STALEY
LECTURER LINKS MODERNITY, JAZZ AND ROCK AND ROLL TO
THE CHRISTIAN MESSAGE
Dr. William Edgar, Professor of Apologetics at
Westminster Theological Seminary, Philadelphia,
Penn., delivered this year's Staley Lectures at
Erskine.
Edgar's first lecture, delivered at Convocation
Feb. 9, was titled The Great Reversal and
dealt with modernity, which he likened to the
greatest empire that has ever come to power,
seducing us not so much by content as by
form. With its roots in the Enlightenment,
modernity locates the center of everything in
personal consciousness, holding that Man is the
measure of all things.
Knocking on Heaven's Door: The Story of
Rock, Edgar's second lecture, traced the
history of rock and roll and looked at the
connections and conflicts between rock music and the
church. The persistent agnosticism of rock asks
questions and seeks the authentic in the experiences
of life. Much of rock is close to the Christian
message, but misses the target. Using clips
from rock songs from the fifties through the
nineties, he pointed to the theme of religious hope
that runs through much of rock music, even when it
has exchanged a religious vocabulary for a secular
one.
Edgar's final lecture, punctuated with musical
samples he played on the piano, was Heaven in a
Nightclub: The Spiritual Background of Jazz
Music. Citing the importance of ragtime music
with its syncopated beat as well as the spiritual and
the music of the marching band, Edgar linked jazz
with the persecution experienced by the black
community both during and following the days of
slavery.

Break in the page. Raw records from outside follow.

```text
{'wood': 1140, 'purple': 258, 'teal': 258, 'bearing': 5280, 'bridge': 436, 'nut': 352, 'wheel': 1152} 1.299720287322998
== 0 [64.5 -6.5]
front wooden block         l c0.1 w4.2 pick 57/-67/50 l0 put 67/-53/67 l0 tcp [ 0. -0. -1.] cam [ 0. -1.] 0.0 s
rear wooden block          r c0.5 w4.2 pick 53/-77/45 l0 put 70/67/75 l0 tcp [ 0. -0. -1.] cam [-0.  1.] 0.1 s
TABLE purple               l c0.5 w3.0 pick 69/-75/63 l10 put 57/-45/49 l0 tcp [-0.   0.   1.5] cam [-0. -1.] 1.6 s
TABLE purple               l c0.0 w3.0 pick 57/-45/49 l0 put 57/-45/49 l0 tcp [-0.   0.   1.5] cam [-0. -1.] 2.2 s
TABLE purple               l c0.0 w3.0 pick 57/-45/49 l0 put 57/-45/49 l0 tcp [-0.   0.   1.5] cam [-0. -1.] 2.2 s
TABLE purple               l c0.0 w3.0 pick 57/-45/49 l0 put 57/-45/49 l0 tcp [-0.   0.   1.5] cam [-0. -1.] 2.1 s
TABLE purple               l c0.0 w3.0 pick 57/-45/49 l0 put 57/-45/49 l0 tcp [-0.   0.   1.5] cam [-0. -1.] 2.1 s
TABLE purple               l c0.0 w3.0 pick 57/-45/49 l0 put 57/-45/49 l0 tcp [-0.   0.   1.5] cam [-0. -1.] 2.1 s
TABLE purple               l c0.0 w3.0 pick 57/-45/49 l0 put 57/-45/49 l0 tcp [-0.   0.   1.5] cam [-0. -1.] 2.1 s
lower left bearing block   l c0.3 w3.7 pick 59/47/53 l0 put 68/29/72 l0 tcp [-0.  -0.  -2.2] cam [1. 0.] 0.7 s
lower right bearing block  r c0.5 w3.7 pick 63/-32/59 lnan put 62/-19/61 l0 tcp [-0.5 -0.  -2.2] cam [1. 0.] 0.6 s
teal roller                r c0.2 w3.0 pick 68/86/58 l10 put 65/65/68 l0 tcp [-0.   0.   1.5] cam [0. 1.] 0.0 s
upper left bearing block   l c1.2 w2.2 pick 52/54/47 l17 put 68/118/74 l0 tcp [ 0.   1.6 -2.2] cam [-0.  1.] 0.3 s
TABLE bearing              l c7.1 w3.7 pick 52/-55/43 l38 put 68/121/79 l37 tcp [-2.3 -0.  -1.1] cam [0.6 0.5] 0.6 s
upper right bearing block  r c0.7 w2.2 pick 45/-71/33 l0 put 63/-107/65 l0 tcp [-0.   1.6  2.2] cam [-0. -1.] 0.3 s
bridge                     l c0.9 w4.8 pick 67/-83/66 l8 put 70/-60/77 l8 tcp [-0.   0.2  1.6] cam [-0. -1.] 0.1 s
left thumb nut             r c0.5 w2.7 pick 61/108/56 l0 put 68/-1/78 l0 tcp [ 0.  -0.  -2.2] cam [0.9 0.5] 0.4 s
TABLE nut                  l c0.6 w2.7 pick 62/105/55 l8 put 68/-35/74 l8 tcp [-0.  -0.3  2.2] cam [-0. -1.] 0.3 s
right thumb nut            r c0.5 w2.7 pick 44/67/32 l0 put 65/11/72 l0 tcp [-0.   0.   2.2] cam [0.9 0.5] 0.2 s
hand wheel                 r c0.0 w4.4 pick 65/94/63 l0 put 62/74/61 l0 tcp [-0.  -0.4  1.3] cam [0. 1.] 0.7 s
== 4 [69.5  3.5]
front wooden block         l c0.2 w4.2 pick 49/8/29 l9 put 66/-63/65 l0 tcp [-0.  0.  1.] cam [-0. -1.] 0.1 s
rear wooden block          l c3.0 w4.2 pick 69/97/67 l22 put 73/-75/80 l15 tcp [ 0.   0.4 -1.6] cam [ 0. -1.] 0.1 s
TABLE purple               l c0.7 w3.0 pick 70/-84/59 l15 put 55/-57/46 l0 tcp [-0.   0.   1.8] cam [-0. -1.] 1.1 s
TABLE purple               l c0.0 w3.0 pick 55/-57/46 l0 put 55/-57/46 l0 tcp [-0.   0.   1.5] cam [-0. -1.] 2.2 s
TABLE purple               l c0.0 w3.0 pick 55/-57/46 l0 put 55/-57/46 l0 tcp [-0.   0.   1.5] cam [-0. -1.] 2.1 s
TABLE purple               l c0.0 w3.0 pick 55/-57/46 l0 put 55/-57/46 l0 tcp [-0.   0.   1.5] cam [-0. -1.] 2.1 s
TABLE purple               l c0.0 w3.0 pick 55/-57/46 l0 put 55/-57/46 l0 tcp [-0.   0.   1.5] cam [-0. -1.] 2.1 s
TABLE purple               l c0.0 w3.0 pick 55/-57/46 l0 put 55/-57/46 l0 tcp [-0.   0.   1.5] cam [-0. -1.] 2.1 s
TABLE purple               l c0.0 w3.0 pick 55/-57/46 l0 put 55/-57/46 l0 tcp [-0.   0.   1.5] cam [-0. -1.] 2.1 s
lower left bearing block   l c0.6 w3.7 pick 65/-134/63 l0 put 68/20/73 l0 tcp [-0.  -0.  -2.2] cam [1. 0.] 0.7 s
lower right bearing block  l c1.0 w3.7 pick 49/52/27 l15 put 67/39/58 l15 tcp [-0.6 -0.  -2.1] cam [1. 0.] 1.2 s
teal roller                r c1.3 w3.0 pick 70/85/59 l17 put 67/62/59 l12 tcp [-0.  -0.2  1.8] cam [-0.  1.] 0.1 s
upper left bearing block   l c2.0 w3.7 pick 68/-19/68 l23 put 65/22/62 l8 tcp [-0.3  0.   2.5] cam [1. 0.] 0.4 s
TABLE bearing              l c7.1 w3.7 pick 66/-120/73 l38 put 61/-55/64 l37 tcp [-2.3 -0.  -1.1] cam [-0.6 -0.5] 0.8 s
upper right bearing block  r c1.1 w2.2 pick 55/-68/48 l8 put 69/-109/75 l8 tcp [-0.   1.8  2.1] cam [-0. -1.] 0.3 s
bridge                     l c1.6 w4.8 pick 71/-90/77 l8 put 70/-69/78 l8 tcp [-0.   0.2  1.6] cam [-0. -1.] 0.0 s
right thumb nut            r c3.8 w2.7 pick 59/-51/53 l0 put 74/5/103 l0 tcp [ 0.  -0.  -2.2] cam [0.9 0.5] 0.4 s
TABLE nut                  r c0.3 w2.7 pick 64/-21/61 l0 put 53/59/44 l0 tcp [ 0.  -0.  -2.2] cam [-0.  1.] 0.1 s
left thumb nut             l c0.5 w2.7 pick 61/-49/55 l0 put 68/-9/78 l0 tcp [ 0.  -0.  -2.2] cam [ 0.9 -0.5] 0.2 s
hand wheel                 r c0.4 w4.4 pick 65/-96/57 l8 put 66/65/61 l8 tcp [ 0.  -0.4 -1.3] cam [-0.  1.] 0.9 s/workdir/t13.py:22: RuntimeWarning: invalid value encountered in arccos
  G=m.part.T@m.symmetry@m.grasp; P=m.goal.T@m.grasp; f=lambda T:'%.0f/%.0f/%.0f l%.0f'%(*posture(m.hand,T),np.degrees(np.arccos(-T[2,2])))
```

He called jazz a happy marriage
of musical elements from Europe and West Africa.
A native of Wilmington, N.C., Edgar holds degrees
from Harvard University (B.A. in Music), Westminster
Theological Seminary (M. Div.) and the University of
Geneva (D. Th.). He is married to Barbara Smyth Edgar
and they are the parents of two children.
Edgar is the author of a number of books,
including Taking Note of Music (London: SPCK,
1986), Reasons of the Heart (Grand Rapids:
Baker, 1996) and La carte protestante (Geneva:
Labor et Fides, 1997). He contributed to the recent
volume Finding God at Harvard: Spiritual Journeys
of Christian Thinkers, edited by Kelly Monroe
(Grand Rapids: Zondervan, 1996). He has written
numerous articles on such subjects as cultural
apologetics, the city of Geneva, and African-American
music.
An ordained minister in the Presbyterian Church in
America, Edgar is a member of the American
Musicological Society, the Evangelical Theological
Society, the American Historical Association, and the
Society for Ethnomusicology. He regularly
participates as a co-moderator at the Trinity Forum
Seminars and currently serves on the Medical Ethics
Committee of the Chestnut Hill Hospital in
Philadelphia. He is also an accomplished jazz pianist
and plays part-time with a professional jazz band.